Dia meluangkan waktu setiap dua malam sekali untuk menulis, baik cerpen, esai, maupun melanjutkan proyek pribadi yang telah ia kerjakan dalam jangka panjang.
Salah satu proyek personal tersebut adalah buku berjudul Only One For Oneness. Buku ini telah ia garap secara konsisten hampir tiga tahun terakhir.
Proyek tersebut menjadi ruang eksplorasi gagasan, refleksi hidup, serta pencarian makna yang ia rangkum melalui tulisan.
Selain menulis, Safir juga memanfaatkan waktu luang di sela-sela perkuliahan untuk membaca dan mencatat ide.
Meski tidak selalu menghasilkan tulisan panjang, ia berusaha tetap menulis agar tidak kehilangan ritme kreatif.
“Bagi saya, konsistensi bukan tentang menulis banyak setiap hari, tetapi tentang terus hadir dalam proses kreatif meskipun sedang sibuk,” katanya.

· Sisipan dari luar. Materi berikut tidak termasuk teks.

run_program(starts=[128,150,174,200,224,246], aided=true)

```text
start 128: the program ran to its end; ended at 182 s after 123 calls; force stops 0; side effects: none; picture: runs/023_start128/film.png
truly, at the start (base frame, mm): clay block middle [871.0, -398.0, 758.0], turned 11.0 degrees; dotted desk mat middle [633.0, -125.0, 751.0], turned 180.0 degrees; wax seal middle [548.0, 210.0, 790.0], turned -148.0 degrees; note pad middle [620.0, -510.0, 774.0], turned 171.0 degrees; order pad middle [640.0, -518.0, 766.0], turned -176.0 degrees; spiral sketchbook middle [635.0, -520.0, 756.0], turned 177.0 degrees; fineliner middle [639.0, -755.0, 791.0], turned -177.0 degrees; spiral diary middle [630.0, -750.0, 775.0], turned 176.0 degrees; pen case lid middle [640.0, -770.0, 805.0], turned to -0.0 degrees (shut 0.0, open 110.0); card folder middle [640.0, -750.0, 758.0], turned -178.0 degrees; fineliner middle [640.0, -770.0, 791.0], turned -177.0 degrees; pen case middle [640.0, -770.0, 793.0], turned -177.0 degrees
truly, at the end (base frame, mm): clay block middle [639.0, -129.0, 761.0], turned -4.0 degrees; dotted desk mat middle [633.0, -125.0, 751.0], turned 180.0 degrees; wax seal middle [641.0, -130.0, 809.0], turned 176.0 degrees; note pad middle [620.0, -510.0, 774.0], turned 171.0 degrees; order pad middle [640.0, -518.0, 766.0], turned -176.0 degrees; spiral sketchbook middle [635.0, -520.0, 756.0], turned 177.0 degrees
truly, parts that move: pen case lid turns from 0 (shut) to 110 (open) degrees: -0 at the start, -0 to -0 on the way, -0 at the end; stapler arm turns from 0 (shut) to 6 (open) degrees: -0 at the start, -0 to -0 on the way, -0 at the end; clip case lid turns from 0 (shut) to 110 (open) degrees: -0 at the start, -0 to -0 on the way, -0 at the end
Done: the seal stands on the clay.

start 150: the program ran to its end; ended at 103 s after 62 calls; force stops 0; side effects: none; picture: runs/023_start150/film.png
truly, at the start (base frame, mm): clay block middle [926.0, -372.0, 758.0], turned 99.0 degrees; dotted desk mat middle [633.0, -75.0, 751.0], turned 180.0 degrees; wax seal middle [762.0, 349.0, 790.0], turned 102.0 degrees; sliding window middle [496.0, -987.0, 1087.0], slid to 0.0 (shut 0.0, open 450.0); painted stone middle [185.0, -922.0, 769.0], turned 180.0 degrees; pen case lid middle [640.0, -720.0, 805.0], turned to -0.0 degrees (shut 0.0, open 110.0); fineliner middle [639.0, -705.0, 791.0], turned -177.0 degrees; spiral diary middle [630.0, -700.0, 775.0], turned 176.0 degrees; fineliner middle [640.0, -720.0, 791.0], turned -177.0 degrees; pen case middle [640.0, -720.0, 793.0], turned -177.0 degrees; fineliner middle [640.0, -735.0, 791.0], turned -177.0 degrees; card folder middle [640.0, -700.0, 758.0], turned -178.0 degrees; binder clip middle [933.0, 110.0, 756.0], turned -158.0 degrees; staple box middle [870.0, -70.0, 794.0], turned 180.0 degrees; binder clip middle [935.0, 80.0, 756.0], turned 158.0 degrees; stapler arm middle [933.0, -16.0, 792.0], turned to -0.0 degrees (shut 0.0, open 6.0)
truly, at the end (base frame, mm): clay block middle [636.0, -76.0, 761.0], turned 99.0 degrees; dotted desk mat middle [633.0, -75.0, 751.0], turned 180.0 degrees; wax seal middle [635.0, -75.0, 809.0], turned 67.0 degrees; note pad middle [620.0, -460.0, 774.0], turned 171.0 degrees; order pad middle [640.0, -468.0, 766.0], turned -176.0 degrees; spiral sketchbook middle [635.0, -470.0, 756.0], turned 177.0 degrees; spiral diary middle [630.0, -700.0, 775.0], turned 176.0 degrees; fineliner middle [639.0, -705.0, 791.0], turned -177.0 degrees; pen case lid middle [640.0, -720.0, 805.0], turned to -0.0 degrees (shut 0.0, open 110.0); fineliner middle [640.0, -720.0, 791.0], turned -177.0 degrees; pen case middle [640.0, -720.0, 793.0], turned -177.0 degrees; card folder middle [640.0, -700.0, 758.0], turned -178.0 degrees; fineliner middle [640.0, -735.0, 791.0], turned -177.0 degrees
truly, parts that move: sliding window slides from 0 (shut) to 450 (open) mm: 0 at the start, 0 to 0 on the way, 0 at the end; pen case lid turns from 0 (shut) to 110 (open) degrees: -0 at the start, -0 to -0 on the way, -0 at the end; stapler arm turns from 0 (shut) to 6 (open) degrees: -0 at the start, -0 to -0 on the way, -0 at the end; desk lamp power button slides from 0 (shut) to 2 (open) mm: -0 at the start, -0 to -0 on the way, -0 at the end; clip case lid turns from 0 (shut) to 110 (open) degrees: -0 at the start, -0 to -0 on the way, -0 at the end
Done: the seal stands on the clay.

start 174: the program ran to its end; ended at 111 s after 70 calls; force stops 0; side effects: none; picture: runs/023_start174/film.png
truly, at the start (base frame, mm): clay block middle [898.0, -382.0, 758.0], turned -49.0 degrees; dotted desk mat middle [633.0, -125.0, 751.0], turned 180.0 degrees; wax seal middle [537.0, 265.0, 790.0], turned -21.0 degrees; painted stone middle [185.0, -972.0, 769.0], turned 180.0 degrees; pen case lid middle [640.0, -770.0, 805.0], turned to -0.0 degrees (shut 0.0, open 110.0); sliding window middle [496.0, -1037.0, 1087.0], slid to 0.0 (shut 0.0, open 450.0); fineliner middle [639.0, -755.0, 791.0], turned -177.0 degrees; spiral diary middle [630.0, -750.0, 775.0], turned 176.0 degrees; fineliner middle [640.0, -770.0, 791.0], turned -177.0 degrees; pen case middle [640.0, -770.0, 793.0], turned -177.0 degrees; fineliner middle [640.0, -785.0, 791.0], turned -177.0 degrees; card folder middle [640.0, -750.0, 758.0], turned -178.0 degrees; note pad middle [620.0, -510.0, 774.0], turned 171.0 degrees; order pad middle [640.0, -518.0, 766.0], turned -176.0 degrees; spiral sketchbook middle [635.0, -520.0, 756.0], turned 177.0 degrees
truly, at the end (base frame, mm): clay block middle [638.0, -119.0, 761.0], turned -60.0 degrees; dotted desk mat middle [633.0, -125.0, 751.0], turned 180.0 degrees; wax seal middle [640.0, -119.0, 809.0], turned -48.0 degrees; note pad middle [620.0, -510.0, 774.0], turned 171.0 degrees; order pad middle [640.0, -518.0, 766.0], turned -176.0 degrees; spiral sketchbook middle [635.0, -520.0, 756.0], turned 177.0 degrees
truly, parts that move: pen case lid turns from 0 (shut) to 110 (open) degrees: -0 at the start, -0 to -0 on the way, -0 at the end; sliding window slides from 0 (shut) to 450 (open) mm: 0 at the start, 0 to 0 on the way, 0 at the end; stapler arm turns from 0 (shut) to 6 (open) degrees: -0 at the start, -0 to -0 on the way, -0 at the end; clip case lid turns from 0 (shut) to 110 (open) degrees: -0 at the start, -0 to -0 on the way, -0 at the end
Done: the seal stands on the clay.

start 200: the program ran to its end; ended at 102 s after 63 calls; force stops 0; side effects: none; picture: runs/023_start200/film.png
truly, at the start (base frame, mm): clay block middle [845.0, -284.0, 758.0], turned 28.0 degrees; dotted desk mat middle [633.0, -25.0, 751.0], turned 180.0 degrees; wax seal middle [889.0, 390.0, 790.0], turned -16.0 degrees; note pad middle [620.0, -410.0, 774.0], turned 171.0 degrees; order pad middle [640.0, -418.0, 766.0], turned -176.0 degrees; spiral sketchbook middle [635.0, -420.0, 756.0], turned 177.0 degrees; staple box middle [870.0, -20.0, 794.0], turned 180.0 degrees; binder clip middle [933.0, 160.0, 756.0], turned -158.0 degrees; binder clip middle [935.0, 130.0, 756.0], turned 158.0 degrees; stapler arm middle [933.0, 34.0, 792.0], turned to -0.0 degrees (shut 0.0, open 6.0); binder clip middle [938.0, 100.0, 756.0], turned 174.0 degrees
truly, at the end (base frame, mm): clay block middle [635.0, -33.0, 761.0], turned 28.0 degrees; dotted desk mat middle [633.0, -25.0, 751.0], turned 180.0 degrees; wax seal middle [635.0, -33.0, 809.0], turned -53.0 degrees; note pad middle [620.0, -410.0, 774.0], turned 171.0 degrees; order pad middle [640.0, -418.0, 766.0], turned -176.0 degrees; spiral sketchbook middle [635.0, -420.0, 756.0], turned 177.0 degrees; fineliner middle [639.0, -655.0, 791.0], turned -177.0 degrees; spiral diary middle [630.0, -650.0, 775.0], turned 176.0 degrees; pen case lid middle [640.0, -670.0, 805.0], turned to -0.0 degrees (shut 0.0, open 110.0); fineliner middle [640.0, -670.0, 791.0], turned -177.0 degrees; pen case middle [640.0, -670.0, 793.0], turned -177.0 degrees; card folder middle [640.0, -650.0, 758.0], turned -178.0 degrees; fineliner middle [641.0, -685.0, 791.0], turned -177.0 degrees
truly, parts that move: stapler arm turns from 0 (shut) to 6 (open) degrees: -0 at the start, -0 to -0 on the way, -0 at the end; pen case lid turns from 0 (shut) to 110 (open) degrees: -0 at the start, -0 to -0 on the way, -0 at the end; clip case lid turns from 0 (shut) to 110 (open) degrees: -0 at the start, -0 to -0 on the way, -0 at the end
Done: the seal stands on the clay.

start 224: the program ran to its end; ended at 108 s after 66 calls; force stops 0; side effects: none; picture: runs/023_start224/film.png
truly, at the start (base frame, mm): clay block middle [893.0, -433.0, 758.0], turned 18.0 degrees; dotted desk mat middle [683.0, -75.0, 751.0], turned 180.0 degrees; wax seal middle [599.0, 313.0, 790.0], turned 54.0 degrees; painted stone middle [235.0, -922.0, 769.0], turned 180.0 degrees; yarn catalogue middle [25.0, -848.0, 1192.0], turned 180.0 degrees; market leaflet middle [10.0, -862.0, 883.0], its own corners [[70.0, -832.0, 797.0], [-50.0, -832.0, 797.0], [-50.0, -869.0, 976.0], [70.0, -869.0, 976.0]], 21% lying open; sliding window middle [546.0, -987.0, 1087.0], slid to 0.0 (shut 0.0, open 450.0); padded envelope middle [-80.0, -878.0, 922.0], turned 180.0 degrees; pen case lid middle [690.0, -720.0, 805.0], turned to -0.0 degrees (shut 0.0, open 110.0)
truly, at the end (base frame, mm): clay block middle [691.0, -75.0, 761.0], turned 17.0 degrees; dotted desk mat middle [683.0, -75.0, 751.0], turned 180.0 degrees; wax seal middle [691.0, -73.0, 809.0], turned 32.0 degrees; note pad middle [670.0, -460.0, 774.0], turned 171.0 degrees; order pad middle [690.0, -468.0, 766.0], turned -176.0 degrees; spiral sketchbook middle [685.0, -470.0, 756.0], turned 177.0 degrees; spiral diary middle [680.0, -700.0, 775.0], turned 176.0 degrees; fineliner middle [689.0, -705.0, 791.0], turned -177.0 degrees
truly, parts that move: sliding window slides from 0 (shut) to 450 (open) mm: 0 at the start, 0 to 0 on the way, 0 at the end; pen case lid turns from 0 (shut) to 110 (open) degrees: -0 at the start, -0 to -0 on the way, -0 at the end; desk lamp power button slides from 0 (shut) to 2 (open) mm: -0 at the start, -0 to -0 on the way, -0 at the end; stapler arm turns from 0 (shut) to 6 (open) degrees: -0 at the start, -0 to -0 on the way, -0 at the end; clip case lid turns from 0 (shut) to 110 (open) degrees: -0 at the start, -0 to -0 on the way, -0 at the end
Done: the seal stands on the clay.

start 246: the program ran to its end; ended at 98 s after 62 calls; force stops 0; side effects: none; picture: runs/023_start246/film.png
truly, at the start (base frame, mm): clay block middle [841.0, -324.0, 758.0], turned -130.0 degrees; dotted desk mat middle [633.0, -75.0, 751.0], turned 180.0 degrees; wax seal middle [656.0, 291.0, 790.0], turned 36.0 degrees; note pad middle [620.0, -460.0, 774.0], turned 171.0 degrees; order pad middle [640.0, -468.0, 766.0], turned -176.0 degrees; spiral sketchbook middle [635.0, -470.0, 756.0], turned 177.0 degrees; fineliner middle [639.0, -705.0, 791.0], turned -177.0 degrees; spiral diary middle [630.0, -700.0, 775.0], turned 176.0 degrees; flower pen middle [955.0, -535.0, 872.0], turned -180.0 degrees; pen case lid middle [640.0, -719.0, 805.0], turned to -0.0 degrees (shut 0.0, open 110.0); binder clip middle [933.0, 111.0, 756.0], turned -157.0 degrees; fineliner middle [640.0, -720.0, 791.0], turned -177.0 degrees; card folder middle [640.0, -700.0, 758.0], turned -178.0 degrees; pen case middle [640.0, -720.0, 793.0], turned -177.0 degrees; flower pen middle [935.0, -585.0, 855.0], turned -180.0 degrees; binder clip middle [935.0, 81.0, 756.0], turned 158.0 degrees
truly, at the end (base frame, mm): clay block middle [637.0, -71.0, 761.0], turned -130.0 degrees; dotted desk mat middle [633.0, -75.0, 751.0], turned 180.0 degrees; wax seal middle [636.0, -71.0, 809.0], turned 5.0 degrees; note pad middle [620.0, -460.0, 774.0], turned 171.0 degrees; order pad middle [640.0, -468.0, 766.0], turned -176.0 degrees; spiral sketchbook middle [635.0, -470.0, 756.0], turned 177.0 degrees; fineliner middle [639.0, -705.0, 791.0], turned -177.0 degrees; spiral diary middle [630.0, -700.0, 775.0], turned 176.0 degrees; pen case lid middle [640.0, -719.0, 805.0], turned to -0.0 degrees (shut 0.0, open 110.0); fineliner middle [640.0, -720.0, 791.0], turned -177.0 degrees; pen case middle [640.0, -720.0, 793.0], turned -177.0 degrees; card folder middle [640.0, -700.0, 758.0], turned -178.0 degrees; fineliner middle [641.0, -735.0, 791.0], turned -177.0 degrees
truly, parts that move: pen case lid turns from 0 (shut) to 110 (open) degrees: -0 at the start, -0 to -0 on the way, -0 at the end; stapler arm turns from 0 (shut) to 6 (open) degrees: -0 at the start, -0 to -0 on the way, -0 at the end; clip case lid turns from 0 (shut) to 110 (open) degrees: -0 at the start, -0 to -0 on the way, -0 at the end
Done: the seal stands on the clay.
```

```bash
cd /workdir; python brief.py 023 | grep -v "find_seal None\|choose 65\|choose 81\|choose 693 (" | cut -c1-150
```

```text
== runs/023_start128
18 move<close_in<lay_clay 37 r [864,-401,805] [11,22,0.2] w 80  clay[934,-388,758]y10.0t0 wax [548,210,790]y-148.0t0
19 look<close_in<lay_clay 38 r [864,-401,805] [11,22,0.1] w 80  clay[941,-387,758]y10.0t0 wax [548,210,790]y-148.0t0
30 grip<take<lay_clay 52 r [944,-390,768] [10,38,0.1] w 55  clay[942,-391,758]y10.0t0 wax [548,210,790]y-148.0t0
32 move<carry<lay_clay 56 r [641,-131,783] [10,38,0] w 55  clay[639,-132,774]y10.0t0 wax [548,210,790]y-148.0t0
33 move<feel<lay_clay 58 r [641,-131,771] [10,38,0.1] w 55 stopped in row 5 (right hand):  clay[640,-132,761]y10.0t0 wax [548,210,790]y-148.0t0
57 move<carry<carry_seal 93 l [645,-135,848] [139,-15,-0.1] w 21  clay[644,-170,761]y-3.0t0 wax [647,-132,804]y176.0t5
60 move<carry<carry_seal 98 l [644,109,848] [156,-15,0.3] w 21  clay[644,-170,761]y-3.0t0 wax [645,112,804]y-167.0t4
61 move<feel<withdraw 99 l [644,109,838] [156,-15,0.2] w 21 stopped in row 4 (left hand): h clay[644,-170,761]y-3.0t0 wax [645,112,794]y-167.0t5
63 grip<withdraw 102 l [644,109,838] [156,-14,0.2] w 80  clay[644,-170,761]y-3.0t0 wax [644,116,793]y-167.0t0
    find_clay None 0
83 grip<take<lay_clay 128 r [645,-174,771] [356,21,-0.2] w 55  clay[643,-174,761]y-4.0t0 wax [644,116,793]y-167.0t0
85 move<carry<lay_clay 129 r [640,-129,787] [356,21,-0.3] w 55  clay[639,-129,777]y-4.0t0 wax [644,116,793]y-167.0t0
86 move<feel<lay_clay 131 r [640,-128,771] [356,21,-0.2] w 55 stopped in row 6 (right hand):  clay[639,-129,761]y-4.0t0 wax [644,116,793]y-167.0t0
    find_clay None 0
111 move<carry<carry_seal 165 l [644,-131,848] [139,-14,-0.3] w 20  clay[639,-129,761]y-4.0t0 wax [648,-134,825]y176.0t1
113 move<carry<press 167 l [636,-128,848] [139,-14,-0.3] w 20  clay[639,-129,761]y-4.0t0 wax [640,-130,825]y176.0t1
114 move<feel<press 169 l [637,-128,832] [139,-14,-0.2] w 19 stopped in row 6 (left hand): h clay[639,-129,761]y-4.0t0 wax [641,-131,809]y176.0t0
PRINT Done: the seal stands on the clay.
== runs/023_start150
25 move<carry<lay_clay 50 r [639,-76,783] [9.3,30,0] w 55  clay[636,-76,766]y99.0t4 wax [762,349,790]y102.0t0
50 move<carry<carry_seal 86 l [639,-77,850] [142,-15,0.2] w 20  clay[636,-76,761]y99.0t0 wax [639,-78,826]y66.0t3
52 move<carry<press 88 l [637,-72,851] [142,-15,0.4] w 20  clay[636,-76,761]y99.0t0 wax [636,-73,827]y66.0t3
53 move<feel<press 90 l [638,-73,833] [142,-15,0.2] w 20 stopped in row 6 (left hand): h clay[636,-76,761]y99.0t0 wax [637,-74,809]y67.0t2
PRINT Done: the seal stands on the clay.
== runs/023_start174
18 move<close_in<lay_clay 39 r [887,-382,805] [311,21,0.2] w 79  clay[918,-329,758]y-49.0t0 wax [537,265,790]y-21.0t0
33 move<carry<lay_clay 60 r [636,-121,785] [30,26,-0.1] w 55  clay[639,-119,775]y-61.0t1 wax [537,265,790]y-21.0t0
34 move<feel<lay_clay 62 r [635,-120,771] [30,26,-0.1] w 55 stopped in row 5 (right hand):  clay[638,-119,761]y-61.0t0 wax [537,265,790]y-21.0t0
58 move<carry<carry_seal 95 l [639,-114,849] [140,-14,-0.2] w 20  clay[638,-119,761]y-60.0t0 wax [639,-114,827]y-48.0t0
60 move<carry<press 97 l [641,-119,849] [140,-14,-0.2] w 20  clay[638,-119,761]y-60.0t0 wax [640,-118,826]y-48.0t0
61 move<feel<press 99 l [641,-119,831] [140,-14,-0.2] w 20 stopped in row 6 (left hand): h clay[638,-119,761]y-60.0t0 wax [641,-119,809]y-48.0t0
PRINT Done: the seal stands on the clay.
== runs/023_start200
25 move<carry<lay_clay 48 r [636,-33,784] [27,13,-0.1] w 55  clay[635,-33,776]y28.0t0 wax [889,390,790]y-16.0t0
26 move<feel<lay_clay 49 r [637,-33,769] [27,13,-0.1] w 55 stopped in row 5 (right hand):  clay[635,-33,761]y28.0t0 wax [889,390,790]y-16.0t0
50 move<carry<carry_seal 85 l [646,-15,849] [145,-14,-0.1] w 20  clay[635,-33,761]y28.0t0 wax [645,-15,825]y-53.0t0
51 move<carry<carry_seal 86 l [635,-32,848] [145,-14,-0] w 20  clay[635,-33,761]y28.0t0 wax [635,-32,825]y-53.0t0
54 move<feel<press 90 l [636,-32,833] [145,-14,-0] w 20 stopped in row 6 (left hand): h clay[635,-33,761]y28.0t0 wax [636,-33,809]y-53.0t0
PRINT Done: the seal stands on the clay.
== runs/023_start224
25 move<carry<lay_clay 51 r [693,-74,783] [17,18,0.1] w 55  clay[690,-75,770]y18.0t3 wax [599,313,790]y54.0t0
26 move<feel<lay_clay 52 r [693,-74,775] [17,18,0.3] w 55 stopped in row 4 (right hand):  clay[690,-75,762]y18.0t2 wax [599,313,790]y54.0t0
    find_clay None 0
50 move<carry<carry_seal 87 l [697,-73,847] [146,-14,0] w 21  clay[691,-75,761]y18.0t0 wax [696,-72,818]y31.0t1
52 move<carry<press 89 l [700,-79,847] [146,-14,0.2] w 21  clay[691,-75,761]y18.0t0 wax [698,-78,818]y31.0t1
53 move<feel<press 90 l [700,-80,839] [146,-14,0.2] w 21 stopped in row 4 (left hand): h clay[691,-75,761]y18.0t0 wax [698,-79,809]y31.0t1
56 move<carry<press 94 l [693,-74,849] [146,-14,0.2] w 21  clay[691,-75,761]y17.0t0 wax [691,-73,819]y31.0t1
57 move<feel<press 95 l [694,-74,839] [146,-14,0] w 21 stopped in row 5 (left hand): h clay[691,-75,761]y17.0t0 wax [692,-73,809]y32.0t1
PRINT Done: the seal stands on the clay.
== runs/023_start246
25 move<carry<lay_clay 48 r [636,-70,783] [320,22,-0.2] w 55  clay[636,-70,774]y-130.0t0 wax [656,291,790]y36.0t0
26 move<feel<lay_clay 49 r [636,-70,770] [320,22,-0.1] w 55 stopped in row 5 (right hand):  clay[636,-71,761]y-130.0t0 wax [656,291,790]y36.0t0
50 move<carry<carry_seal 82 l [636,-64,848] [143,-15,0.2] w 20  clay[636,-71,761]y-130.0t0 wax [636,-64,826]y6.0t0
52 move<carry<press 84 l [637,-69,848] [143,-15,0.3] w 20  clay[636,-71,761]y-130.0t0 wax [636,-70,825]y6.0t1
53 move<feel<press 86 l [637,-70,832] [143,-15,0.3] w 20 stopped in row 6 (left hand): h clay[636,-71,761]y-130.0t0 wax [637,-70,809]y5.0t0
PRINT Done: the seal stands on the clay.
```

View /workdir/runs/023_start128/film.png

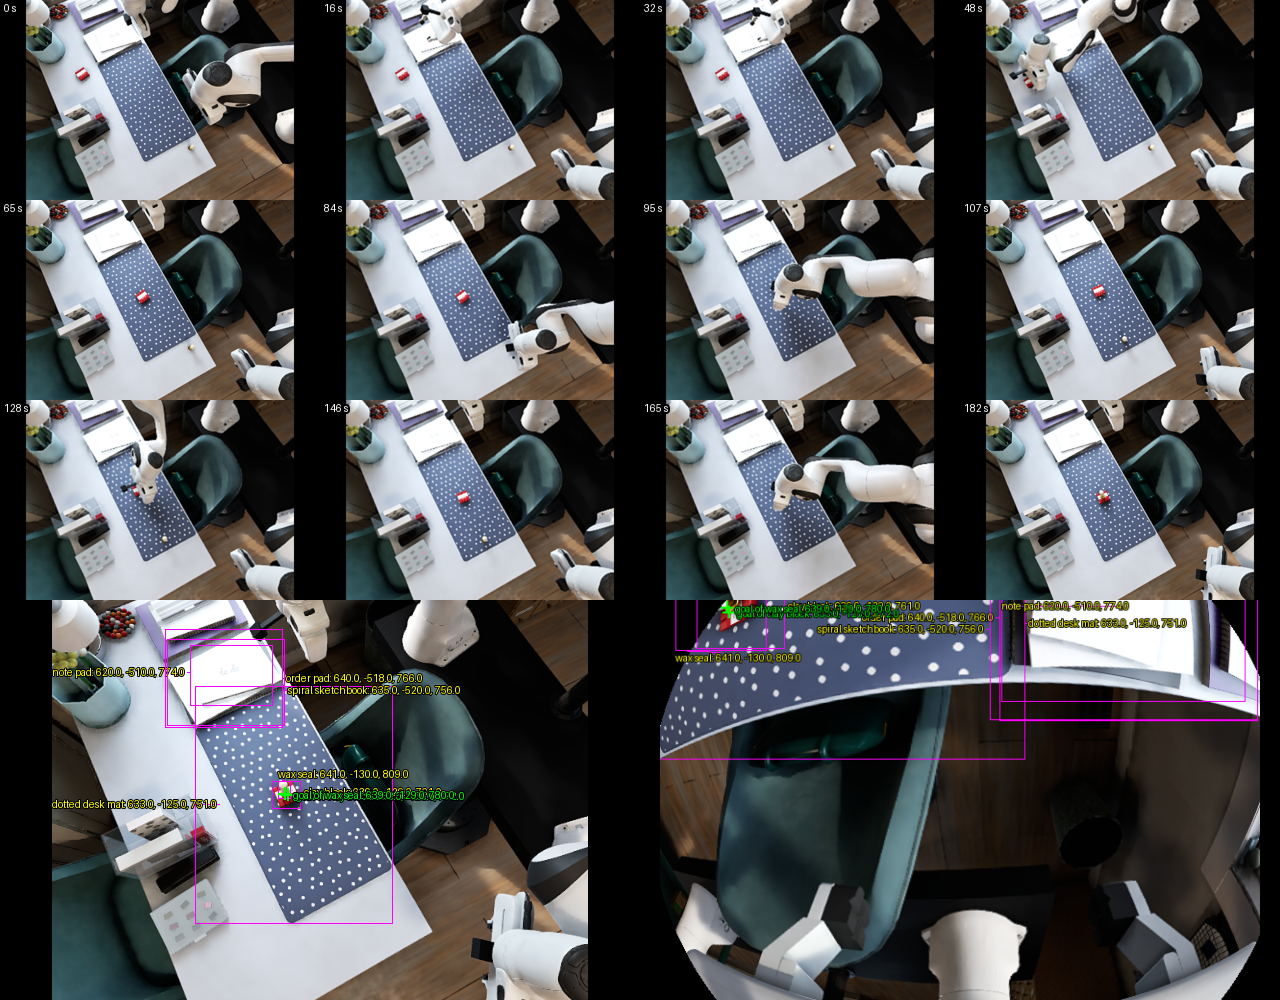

Ke depan, Safir menjadikan prestasi ini sebagai bahan refleksi agar tidak cepat berpuas diri.
Ia ingin terus mengembangkan diri, memperbanyak karya, serta menjangkau lebih banyak pembaca melalui tulisan-tulisannya.
Ia berharap karya-karyanya dapat memberi manfaat, menjadi suara bagi mereka yang kesulitan mengekspresikan perasaan dengan kata-kata, serta turut berkontribusi dalam pengembangan literasi dan pemahaman Bahasa Indonesia di masyarakat luas.